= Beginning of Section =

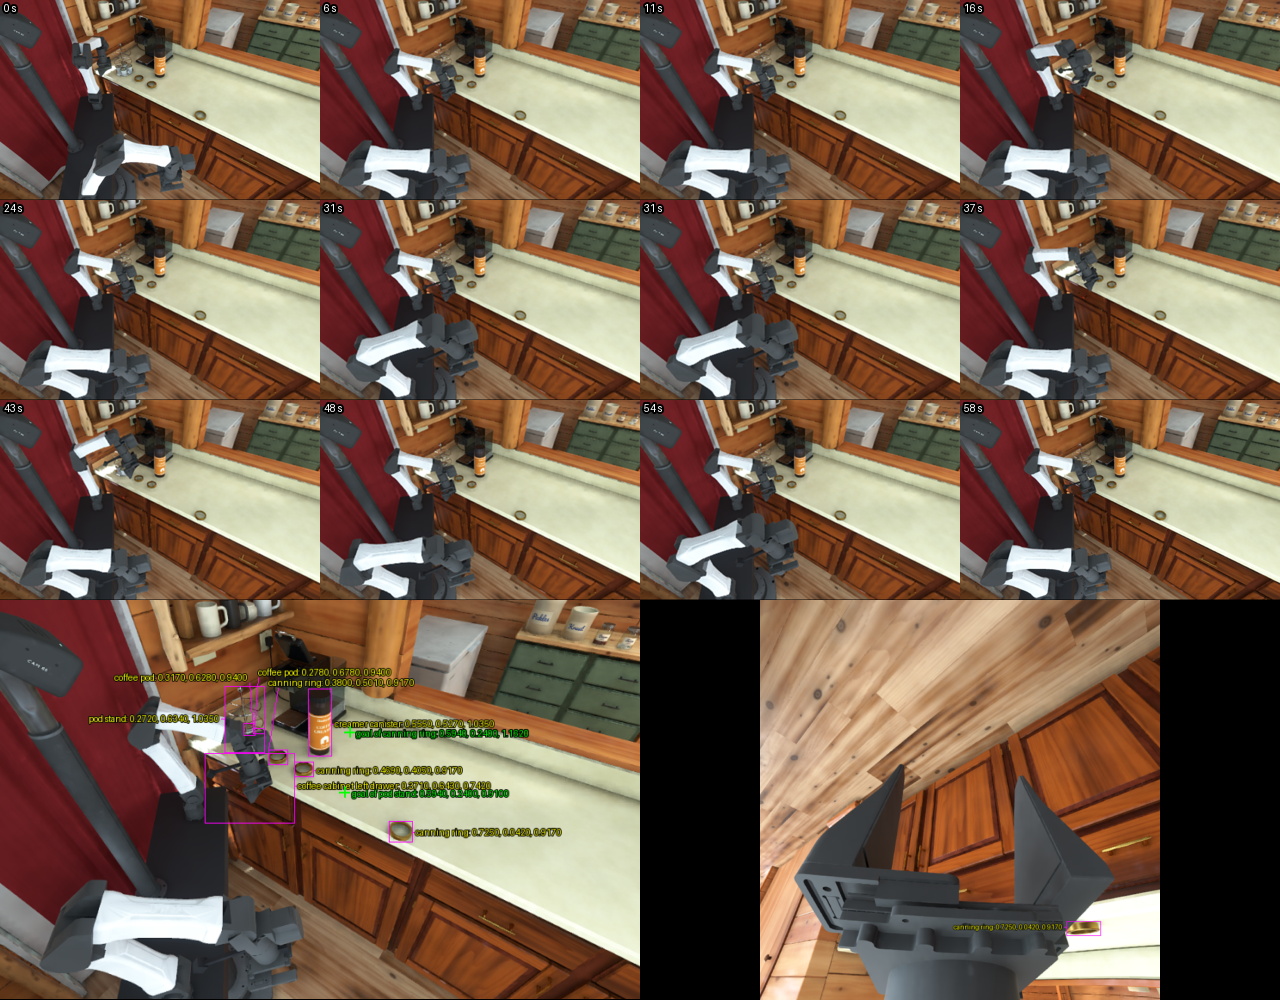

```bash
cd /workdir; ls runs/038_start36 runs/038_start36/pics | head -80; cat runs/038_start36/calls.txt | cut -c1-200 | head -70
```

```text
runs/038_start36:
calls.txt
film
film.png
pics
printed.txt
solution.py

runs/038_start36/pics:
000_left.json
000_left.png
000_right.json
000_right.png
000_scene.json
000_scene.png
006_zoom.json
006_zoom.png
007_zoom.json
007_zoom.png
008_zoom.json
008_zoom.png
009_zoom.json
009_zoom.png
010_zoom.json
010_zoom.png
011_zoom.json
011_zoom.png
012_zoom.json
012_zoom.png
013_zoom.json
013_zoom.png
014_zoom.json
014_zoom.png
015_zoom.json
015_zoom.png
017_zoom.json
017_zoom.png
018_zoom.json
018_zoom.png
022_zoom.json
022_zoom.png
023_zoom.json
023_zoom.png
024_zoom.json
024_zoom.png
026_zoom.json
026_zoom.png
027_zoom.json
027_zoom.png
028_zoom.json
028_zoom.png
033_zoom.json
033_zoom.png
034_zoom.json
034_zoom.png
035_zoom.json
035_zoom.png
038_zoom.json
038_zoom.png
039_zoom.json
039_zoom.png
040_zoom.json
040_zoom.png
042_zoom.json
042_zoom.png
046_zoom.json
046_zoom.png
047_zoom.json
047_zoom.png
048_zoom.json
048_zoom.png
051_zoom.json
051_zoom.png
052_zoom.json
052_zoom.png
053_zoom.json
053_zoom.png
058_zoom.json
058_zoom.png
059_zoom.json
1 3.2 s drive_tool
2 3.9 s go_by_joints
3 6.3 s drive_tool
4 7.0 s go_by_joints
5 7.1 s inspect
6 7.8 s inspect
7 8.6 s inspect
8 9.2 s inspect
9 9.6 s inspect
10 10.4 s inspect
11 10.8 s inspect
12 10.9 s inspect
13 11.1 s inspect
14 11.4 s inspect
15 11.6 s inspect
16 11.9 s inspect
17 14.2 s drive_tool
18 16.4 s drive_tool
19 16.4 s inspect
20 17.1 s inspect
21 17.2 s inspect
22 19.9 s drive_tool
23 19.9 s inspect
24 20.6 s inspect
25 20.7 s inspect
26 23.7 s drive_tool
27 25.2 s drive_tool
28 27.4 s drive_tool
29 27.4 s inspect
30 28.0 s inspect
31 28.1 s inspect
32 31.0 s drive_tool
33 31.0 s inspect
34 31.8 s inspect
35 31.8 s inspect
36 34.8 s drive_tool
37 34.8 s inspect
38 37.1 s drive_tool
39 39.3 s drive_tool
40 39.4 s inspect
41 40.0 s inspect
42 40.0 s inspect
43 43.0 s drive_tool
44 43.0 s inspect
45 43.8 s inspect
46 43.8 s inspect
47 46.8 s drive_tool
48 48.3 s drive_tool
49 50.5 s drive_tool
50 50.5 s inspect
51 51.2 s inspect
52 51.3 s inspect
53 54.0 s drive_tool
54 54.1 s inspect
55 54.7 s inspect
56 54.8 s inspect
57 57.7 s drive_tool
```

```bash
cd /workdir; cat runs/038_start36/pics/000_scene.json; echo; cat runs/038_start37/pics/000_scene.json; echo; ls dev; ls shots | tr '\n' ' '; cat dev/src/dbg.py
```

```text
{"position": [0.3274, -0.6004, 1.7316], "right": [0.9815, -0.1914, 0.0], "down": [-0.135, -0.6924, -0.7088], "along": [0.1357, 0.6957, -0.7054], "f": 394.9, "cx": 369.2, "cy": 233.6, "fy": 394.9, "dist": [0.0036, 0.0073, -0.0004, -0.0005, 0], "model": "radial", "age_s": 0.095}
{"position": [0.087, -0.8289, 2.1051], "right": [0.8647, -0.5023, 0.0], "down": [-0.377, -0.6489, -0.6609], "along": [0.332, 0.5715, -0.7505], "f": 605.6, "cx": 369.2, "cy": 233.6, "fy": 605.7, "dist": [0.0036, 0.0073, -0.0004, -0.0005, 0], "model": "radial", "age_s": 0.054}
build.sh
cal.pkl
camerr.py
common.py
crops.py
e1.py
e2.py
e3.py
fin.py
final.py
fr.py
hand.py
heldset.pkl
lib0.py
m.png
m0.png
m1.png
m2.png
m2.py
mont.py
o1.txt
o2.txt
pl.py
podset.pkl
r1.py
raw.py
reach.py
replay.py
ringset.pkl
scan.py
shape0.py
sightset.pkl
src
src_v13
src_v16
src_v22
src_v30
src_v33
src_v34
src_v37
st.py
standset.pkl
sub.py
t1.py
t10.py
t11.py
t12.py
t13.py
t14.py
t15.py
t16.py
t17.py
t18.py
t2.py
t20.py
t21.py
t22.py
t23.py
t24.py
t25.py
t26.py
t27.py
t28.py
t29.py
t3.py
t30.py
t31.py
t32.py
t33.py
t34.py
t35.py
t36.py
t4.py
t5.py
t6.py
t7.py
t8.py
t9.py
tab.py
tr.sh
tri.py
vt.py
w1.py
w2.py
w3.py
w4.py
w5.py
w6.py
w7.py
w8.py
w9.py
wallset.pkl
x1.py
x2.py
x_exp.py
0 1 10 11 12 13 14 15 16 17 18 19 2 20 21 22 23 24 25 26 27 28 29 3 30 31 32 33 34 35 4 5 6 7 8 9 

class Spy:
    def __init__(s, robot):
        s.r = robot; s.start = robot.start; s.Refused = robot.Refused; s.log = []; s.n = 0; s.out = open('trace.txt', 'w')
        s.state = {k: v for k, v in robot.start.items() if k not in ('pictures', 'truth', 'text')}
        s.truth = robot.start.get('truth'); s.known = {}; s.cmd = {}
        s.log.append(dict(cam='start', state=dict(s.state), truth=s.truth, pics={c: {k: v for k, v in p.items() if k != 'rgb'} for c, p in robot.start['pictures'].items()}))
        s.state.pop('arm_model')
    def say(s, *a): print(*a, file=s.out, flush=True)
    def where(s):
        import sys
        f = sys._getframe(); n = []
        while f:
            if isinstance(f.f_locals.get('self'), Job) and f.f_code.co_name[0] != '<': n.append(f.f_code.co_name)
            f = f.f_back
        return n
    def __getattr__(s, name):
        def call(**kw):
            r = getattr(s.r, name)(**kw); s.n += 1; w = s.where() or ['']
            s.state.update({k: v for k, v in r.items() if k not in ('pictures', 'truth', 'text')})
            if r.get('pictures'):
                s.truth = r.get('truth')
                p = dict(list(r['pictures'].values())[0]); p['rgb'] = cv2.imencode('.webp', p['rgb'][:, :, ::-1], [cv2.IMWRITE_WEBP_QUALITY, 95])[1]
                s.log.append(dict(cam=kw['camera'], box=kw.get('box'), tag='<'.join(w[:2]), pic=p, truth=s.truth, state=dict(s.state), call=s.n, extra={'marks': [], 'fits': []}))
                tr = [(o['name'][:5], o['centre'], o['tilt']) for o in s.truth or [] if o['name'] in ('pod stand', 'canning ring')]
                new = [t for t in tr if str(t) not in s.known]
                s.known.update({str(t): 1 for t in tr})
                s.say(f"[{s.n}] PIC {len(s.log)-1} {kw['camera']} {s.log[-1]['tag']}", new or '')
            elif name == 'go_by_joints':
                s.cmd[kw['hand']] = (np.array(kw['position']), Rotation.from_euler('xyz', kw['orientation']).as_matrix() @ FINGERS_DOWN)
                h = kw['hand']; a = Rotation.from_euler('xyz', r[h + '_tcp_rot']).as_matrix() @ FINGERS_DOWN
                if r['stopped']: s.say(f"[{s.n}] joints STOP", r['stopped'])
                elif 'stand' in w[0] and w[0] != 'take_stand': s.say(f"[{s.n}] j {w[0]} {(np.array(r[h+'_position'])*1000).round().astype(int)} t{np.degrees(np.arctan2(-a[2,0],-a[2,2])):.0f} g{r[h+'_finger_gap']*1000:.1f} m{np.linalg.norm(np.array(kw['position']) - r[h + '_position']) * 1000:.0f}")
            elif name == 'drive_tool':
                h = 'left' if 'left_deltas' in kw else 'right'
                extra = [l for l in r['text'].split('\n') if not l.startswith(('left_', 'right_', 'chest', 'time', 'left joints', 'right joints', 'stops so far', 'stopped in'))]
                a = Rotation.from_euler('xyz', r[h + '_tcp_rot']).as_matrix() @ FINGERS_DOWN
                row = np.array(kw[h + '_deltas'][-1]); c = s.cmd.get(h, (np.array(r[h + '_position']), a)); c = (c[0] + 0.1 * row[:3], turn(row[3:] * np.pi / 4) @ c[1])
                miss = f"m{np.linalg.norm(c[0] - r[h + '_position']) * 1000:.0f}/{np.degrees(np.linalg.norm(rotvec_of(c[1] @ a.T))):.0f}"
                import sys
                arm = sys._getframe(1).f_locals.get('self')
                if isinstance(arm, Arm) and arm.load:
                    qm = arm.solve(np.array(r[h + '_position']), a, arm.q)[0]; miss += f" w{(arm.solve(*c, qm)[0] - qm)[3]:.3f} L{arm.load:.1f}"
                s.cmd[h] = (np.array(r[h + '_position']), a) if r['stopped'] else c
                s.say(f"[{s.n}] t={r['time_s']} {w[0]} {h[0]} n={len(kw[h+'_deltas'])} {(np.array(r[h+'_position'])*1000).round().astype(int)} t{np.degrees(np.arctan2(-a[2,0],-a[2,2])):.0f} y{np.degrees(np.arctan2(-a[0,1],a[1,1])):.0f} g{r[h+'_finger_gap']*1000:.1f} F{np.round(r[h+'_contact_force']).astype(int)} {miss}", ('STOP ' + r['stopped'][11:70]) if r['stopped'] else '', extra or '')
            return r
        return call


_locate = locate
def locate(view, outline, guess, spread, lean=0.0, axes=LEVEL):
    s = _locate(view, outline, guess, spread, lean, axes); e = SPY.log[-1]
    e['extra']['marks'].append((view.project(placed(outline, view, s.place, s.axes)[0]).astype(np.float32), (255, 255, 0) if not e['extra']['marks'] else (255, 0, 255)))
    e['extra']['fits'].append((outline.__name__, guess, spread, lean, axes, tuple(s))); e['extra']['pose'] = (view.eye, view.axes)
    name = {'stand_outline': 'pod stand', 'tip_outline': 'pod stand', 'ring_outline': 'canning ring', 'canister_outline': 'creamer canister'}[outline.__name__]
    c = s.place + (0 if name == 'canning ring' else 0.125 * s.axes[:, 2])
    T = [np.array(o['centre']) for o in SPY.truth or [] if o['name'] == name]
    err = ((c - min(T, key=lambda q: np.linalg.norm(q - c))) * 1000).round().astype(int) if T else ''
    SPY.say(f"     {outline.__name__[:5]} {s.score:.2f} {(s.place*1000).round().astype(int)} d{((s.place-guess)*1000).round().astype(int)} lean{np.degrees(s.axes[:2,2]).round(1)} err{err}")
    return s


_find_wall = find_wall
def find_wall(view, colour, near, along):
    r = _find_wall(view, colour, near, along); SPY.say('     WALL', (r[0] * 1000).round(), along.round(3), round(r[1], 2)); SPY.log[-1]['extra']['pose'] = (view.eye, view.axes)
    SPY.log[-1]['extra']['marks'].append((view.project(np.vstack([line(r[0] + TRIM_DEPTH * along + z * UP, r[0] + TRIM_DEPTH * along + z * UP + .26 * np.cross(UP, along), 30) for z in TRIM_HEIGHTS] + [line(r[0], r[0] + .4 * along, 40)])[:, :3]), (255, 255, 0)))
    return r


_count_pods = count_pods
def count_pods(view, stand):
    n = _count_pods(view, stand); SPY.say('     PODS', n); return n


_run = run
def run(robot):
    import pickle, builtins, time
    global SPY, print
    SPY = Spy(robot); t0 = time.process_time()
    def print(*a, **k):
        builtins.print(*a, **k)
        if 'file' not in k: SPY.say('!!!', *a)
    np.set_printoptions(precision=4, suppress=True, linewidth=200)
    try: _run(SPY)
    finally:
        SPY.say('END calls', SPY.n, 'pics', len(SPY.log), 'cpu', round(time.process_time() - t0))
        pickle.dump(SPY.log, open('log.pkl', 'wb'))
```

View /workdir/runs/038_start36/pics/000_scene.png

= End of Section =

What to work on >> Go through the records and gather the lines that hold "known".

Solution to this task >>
        s.truth = robot.start.get('truth'); s.known = {}; s.cmd = {}
                new = [t for t in tr if str(t) not in s.known]
                s.known.update({str(t): 1 for t in tr})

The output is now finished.